À ses mots, mes membres se mettent à trembler.

- Alors... Ce n'était qu'un test ! Vous voulez savoir ce que j'allais faire ! m'écrié-je.

- Il fallait que je sois sûr, Lily. Tu refuses de boire du sang humain. Tu t'opposes au fait de devenir un jour une vampire. Je devais m'assurer de pouvoir te faire totalement confiance.

Mais alors... Depuis le début il...

- C'est pour cette raison que je t'ai choisie pour le numéro, ajoute-t-il d'une voix neutre. Je n'ai pas trouvé d'autres moyens...

Tout cette représentation, ce n'est pas pour mon talent, mais pour voir les réactions qu'il a fait ça ?!

- Et...et moi qui pensais que vous étiez gentil avec moi, grincé-je, la voix enroulée. Alors que vous étiez en train de me tester...

- C'est exacte.

C'est pire qu'une gifle.

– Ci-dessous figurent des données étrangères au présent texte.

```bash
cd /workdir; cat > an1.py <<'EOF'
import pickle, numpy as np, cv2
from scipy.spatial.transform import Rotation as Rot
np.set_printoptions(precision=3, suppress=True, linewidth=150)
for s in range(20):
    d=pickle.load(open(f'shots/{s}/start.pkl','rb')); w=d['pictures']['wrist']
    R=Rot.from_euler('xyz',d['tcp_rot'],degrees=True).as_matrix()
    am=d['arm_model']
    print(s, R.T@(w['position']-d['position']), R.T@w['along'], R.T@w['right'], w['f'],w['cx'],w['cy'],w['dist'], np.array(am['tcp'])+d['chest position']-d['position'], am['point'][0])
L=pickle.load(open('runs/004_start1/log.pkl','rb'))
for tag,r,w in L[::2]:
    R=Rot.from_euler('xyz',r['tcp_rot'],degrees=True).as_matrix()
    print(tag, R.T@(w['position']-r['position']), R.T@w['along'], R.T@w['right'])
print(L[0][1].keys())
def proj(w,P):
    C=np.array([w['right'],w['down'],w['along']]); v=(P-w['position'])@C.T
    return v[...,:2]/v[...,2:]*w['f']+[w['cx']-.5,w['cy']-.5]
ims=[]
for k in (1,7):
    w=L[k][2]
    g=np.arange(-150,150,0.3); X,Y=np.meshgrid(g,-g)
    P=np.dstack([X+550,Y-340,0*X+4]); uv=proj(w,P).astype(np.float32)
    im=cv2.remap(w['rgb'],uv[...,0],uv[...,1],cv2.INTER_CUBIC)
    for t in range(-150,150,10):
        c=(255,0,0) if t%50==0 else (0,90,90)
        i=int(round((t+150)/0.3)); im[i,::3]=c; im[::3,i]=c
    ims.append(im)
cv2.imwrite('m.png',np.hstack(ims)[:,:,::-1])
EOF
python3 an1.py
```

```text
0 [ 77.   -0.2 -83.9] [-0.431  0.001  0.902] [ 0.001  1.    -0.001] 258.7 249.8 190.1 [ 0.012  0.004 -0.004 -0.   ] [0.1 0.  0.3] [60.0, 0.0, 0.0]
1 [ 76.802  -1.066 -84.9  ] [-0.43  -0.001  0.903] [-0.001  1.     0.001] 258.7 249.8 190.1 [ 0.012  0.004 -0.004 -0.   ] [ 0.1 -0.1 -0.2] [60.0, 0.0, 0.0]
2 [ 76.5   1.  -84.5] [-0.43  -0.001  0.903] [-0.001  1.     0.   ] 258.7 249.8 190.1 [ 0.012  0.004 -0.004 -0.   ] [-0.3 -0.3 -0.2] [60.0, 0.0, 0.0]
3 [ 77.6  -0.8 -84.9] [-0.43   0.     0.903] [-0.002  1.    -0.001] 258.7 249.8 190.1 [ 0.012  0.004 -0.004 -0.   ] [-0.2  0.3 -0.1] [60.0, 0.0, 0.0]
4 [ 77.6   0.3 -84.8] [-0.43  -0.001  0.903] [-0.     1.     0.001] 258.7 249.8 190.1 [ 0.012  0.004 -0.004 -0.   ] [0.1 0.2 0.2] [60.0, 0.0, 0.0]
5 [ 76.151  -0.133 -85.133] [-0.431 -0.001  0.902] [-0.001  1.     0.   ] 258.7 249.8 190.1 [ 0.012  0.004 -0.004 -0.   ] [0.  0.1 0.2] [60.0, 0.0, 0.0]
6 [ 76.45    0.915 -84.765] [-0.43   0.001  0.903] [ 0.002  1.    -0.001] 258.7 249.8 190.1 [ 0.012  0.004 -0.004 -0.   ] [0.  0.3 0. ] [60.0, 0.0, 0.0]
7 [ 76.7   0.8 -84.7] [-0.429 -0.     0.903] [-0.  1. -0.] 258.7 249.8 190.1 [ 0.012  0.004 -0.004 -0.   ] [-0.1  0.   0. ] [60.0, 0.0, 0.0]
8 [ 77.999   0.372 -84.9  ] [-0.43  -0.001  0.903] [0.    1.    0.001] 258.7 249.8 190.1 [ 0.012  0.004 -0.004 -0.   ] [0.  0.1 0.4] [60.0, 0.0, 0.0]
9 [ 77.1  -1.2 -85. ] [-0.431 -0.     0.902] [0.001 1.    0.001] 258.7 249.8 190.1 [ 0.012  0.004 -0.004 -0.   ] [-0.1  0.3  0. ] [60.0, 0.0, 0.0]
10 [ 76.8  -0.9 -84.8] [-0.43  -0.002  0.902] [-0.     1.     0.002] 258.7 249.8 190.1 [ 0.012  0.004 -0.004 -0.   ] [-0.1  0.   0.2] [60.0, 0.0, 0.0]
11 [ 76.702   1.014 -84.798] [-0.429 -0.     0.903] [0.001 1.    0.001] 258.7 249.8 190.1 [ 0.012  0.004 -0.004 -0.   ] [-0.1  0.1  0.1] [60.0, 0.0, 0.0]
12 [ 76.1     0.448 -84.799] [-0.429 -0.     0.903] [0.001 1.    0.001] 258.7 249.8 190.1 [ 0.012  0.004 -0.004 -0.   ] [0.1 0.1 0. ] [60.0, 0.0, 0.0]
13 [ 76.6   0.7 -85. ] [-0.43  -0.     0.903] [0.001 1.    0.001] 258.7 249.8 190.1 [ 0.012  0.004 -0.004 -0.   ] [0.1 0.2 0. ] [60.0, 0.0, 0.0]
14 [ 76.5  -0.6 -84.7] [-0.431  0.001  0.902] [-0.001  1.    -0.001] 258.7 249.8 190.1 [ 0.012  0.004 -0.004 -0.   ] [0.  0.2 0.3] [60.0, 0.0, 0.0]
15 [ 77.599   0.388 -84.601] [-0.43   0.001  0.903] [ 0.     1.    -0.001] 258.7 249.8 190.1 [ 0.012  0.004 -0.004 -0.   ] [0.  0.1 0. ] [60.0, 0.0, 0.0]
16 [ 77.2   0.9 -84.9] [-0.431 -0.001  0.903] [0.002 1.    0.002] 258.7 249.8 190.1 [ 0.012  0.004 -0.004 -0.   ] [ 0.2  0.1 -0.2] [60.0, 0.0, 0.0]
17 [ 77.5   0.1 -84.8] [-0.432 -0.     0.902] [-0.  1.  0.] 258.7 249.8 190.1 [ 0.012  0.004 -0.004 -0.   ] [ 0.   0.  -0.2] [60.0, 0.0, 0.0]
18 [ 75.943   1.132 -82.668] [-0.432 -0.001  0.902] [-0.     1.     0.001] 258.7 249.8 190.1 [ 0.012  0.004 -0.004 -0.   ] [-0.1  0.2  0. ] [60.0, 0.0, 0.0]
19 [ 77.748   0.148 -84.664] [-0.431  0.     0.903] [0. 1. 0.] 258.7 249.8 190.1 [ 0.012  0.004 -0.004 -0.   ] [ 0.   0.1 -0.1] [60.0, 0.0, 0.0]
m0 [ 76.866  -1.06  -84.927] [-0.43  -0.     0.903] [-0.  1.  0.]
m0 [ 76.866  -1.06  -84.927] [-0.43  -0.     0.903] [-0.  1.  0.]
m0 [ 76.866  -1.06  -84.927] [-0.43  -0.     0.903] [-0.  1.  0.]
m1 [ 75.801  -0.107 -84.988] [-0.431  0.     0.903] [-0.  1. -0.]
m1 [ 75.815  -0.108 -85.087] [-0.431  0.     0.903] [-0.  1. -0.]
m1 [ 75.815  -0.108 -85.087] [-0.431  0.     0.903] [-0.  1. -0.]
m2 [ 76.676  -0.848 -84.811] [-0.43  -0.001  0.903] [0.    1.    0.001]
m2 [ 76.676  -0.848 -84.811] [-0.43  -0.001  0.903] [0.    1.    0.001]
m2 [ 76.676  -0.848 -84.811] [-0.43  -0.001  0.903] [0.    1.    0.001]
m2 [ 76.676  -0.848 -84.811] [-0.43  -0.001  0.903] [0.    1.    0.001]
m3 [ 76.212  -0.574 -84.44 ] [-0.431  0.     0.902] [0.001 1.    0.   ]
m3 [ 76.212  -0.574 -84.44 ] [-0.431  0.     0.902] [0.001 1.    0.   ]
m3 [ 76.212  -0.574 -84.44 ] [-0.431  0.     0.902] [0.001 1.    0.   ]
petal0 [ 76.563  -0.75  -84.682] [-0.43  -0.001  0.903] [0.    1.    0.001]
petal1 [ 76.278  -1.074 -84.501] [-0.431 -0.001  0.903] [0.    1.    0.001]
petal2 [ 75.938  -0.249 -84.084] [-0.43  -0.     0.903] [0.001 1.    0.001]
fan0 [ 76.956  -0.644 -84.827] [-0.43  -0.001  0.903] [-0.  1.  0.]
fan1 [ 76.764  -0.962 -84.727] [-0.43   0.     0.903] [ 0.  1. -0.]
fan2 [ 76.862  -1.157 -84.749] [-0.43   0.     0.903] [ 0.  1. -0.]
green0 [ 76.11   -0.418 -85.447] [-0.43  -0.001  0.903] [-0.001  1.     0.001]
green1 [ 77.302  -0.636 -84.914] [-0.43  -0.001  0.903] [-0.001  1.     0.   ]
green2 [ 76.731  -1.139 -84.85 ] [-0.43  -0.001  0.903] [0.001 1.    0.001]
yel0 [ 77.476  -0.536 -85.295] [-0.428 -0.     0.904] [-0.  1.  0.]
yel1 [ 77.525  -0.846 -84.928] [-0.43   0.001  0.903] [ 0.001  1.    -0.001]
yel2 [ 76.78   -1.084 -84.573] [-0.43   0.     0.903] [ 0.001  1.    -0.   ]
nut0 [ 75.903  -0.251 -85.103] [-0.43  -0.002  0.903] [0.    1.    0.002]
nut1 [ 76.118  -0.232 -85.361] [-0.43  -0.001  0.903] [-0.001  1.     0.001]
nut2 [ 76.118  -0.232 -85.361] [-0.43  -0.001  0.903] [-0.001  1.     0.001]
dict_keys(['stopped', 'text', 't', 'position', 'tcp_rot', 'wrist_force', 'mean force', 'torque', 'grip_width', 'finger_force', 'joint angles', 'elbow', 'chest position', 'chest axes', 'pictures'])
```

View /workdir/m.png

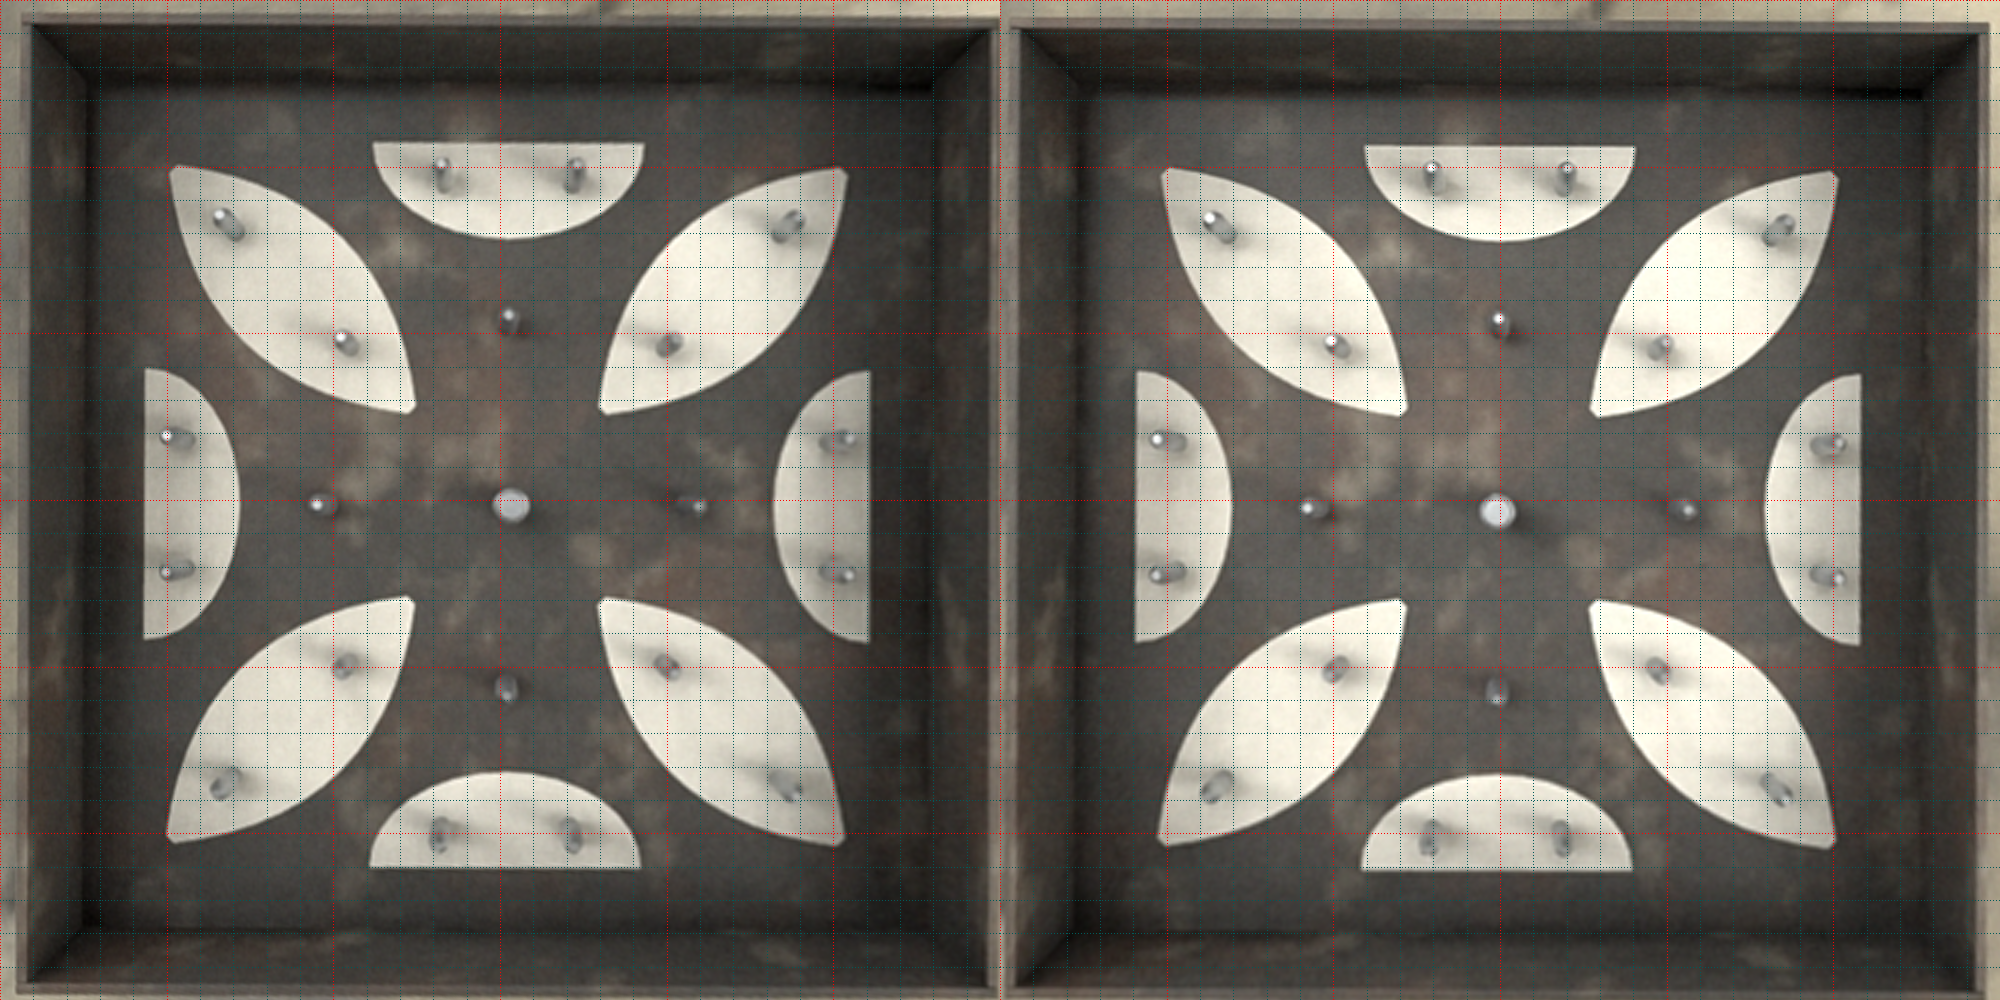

Pourquoi l'ai-je épargné ? Pourquoi n'ai-je pas ordonner à Mme Octa de le tuer quand il était encore temps ? Parce que j'en suis incapable. Et je crois que mon incapacité me met autant hors de moi que ma haine envers cet...homme.

- Vous savez quoi...? Je vous déteste !

Et sur ces mots, je m'enfuie, sentant les larmes venir. Je ne prête pas attention à Evra et Truska, venant me félicite pour ma premier représentation. Pas plus que je ne prête attention de les bousculer sur mon passage. Pas plus que le visage désolé de Crepsley, me regardant m'éloigner.

Je cours, cherchant la sortie des coulisses par derrière, là où on ne viendrait pas me trouver.

Jamais je ne boirai du sang humain ! Jamais !

Je me cache parmi les objets de la remise, m'écroulant par terre.

J'ai pensé que même si je ne buvais pas de sang humain et ne me conduisais pas comme une vampire. Je m'étais dit que ça pourrait aller...

Je n'arrive pas à le croire. Comment a-t-il pu me faire ça ?

Écrasée de honte et d'humiliation, j'enterre mon visage dans mes genoux, réduisant au silence les sanglots.